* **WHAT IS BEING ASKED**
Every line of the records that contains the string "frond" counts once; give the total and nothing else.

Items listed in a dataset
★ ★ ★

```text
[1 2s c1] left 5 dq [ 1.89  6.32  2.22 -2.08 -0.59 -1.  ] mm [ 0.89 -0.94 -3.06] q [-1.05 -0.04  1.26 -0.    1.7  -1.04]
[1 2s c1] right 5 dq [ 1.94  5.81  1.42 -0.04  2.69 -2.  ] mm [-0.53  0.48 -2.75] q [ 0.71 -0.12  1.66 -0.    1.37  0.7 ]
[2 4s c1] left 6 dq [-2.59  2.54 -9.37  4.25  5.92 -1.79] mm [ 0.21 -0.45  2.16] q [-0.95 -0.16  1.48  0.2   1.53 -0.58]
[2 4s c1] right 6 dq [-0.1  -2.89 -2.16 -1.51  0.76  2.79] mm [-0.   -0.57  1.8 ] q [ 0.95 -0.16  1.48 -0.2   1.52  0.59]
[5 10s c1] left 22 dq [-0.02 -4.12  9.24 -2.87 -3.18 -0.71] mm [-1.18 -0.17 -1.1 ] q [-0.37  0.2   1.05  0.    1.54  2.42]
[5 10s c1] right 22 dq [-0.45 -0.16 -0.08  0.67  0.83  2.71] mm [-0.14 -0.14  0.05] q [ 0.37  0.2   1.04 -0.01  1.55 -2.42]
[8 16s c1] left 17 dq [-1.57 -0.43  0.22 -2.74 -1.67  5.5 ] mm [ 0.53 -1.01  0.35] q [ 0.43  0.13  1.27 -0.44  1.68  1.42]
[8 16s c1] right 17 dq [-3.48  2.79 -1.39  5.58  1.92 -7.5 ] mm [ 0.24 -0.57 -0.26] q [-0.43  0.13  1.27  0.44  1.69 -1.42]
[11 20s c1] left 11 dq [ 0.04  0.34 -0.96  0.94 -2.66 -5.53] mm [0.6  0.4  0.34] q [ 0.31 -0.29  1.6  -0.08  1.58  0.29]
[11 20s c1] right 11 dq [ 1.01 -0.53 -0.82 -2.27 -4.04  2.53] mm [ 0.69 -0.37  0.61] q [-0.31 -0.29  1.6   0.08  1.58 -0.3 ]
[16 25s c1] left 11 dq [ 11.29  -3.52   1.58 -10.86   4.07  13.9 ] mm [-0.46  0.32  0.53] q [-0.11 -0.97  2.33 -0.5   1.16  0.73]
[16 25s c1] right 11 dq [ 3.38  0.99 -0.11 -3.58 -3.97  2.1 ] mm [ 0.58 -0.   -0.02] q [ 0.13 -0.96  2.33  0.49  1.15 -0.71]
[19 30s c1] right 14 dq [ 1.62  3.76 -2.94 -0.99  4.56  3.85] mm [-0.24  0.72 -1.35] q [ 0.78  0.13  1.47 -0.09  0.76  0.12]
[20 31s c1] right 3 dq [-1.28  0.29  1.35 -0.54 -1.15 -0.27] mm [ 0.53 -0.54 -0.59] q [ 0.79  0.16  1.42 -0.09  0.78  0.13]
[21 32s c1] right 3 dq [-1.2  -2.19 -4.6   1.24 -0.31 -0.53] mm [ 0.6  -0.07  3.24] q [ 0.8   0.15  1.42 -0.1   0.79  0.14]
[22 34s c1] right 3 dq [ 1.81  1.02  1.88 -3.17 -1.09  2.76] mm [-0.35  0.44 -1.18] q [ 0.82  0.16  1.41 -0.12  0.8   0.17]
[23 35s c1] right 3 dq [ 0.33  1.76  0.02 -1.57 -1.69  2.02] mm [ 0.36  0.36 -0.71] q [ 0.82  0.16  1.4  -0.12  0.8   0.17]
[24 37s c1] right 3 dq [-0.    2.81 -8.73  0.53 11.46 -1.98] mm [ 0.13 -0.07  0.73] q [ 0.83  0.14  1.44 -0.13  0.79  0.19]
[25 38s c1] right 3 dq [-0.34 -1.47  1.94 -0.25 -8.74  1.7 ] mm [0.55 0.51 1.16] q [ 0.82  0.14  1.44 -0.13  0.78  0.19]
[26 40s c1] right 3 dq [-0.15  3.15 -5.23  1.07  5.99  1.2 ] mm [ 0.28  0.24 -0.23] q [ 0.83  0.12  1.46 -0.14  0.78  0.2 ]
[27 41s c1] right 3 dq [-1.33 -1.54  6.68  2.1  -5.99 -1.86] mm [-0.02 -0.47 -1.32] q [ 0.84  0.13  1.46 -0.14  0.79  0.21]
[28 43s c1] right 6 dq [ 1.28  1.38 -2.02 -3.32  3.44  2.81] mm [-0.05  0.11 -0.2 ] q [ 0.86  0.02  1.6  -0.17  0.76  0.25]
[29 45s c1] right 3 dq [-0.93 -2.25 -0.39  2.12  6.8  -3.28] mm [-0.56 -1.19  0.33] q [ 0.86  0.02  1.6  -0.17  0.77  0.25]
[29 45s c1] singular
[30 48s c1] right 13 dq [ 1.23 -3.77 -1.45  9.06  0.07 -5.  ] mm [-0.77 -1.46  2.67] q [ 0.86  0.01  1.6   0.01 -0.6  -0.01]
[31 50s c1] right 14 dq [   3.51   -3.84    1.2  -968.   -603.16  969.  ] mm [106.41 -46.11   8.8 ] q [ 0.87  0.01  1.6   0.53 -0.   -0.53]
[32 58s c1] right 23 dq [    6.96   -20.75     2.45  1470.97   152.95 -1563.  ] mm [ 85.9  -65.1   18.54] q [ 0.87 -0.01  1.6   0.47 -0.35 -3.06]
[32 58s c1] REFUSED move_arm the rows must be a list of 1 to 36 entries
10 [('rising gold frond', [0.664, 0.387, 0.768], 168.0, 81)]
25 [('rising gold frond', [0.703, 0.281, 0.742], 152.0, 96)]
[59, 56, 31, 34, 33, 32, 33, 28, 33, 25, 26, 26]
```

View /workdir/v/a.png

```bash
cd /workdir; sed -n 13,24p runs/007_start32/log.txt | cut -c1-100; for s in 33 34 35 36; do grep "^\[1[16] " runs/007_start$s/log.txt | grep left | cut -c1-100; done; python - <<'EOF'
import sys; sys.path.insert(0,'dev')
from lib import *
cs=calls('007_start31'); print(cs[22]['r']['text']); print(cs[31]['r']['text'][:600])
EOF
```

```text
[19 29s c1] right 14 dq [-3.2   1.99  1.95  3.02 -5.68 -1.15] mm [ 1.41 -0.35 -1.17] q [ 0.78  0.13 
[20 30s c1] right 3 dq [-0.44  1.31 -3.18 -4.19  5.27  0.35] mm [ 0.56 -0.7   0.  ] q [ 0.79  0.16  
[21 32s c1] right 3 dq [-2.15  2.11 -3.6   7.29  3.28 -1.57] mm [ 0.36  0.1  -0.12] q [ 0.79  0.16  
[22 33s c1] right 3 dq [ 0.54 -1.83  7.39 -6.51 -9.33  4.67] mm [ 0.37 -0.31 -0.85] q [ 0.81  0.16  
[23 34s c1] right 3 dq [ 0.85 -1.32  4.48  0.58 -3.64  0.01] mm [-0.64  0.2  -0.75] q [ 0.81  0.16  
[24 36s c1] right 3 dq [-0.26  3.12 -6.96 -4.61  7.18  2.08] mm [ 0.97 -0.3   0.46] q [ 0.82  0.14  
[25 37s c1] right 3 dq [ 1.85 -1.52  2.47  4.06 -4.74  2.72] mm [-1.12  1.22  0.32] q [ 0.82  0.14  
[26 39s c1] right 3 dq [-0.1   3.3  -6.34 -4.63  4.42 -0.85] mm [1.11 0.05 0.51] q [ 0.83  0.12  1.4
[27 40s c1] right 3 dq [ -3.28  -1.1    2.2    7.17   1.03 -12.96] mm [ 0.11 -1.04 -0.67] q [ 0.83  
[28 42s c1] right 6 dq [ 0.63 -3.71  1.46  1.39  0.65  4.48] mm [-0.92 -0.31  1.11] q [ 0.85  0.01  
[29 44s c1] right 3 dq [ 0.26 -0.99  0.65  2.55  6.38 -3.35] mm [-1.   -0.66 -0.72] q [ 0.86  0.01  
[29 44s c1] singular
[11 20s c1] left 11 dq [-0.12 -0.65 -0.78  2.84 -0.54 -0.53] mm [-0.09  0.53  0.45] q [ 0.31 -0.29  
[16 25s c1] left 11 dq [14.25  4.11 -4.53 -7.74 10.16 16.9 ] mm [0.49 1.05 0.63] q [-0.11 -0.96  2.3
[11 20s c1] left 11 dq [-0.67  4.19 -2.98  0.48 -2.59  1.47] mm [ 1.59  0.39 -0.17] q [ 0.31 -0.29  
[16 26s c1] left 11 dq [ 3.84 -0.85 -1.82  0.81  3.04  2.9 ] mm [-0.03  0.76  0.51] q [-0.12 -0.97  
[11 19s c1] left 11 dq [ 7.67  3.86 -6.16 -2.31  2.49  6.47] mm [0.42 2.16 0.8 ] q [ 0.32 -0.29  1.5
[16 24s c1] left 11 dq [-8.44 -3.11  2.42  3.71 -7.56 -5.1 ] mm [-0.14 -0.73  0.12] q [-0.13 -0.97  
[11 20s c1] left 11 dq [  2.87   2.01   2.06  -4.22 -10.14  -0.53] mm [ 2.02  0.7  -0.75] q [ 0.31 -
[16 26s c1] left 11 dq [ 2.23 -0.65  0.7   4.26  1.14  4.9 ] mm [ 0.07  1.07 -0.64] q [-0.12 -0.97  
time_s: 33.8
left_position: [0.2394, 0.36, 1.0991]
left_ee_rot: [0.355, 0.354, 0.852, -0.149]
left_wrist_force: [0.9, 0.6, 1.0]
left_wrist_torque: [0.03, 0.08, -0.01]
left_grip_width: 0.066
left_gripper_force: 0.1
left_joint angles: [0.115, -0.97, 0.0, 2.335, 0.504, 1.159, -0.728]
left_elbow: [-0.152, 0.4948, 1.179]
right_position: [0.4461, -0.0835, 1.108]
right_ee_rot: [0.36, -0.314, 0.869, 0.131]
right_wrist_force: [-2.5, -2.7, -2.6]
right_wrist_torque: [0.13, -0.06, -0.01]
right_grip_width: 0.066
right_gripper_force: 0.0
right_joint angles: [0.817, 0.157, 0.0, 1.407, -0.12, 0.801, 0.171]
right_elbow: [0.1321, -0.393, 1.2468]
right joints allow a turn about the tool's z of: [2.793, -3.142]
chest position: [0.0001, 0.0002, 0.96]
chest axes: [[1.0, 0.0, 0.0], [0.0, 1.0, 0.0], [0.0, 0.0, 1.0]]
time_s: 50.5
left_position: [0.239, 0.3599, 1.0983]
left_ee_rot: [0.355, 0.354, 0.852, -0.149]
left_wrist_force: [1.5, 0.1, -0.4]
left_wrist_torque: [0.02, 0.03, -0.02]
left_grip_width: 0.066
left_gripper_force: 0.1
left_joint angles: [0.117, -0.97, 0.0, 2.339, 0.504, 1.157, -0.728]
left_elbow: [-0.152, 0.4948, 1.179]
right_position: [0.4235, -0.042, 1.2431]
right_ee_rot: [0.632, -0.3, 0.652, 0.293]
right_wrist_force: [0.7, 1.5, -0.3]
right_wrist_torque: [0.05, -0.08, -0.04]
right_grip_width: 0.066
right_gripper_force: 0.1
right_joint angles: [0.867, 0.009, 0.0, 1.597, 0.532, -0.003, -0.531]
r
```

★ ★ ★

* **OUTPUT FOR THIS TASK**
2